WaVPeak: picking NMR peaks through wavelet-based smoothing and volume-based filtering

Affiliations

WaVPeak: picking NMR peaks through wavelet-based smoothing and volume-based filtering

Zhi Liu et al. Bioinformatics. .

Abstract

Motivation: Nuclear magnetic resonance (NMR) has been widely used as a powerful tool to determine the 3D structures of proteins in vivo. However, the post-spectra processing stage of NMR structure determination usually involves a tremendous amount of time and expert knowledge, which includes peak picking, chemical shift assignment and structure calculation steps. Detecting accurate peaks from the NMR spectra is a prerequisite for all following steps, and thus remains a key problem in automatic NMR structure determination.

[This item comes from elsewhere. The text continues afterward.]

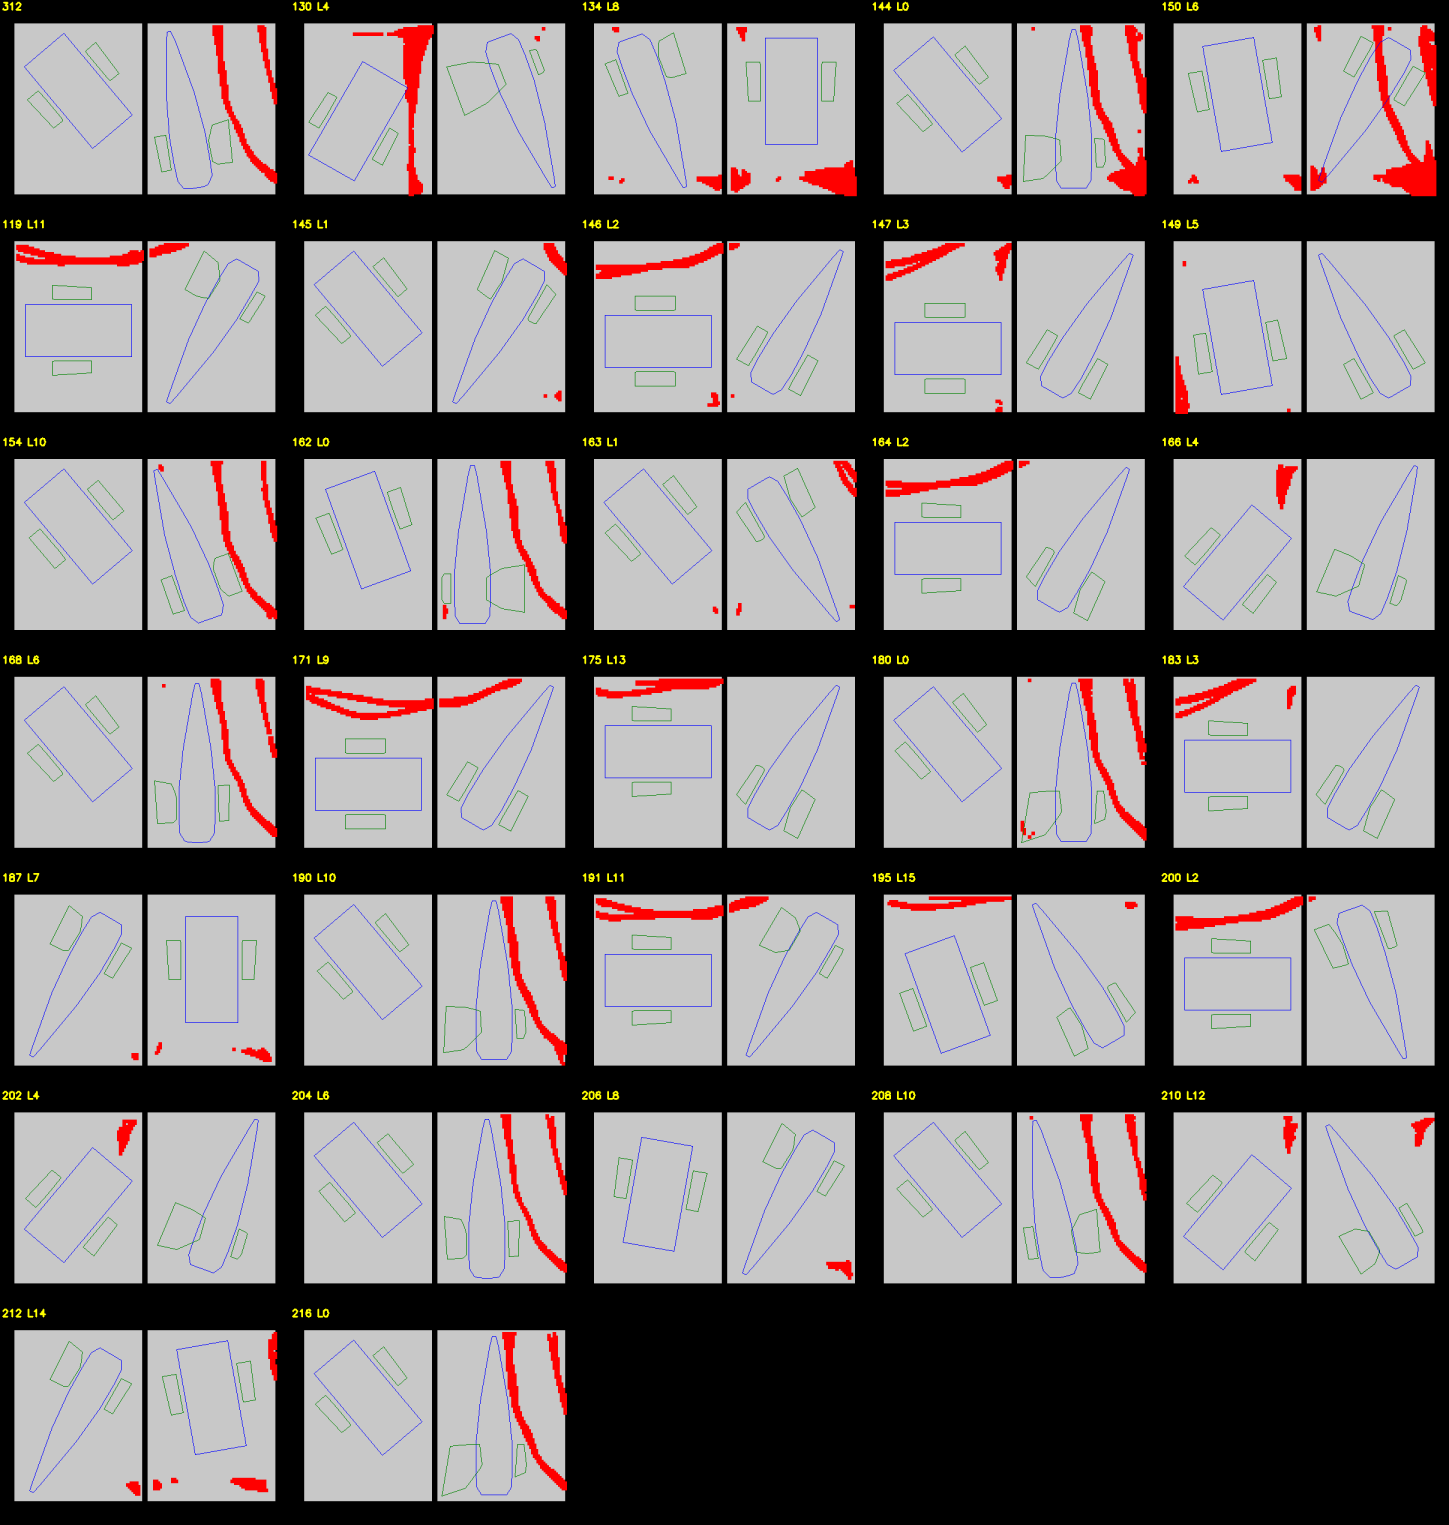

Results: We introduce WaVPeak, a fully automatic peak detection method. WaVPeak first smoothes the given NMR spectrum by wavelets. The peaks are then identified as the local maxima. The false positive peaks are filtered out efficiently by considering the volume of the peaks. WaVPeak has two major advantages over the state-of-the-art peak-picking methods. First, through wavelet-based smoothing, WaVPeak does not eliminate any data point in the spectra. Therefore, WaVPeak is able to detect weak peaks that are embedded in the noise level. NMR spectroscopists need the most help isolating these weak peaks. Second, WaVPeak estimates the volume of the peaks to filter the false positives. This is more reliable than intensity-based filters that are widely used in existing methods. We evaluate the performance of WaVPeak on the benchmark set proposed by PICKY (Alipanahi et al., 2009), one of the most accurate methods in the literature. The dataset comprises 32 2D and 3D spectra from eight different proteins. Experimental results demonstrate that WaVPeak achieves an average of 96%, 91%, 88%, 76% and 85% recall on (15)N-HSQC, HNCO, HNCA, HNCACB and CBCA(CO)NH, respectively. When the same number of peaks are considered, WaVPeak significantly outperforms PICKY.

Availability: WaVPeak is an open source program. The source code and two test spectra of WaVPeak are available at http://faculty.kaust.edu.sa/sites/xingao/Pages/Publications.aspx. The online server is under construction.

Contact: statliuzhi@xmu.edu.cn; ahmed.abbas@kaust.edu.sa; majing@ust.hk; xin.gao@kaust.edu.sa.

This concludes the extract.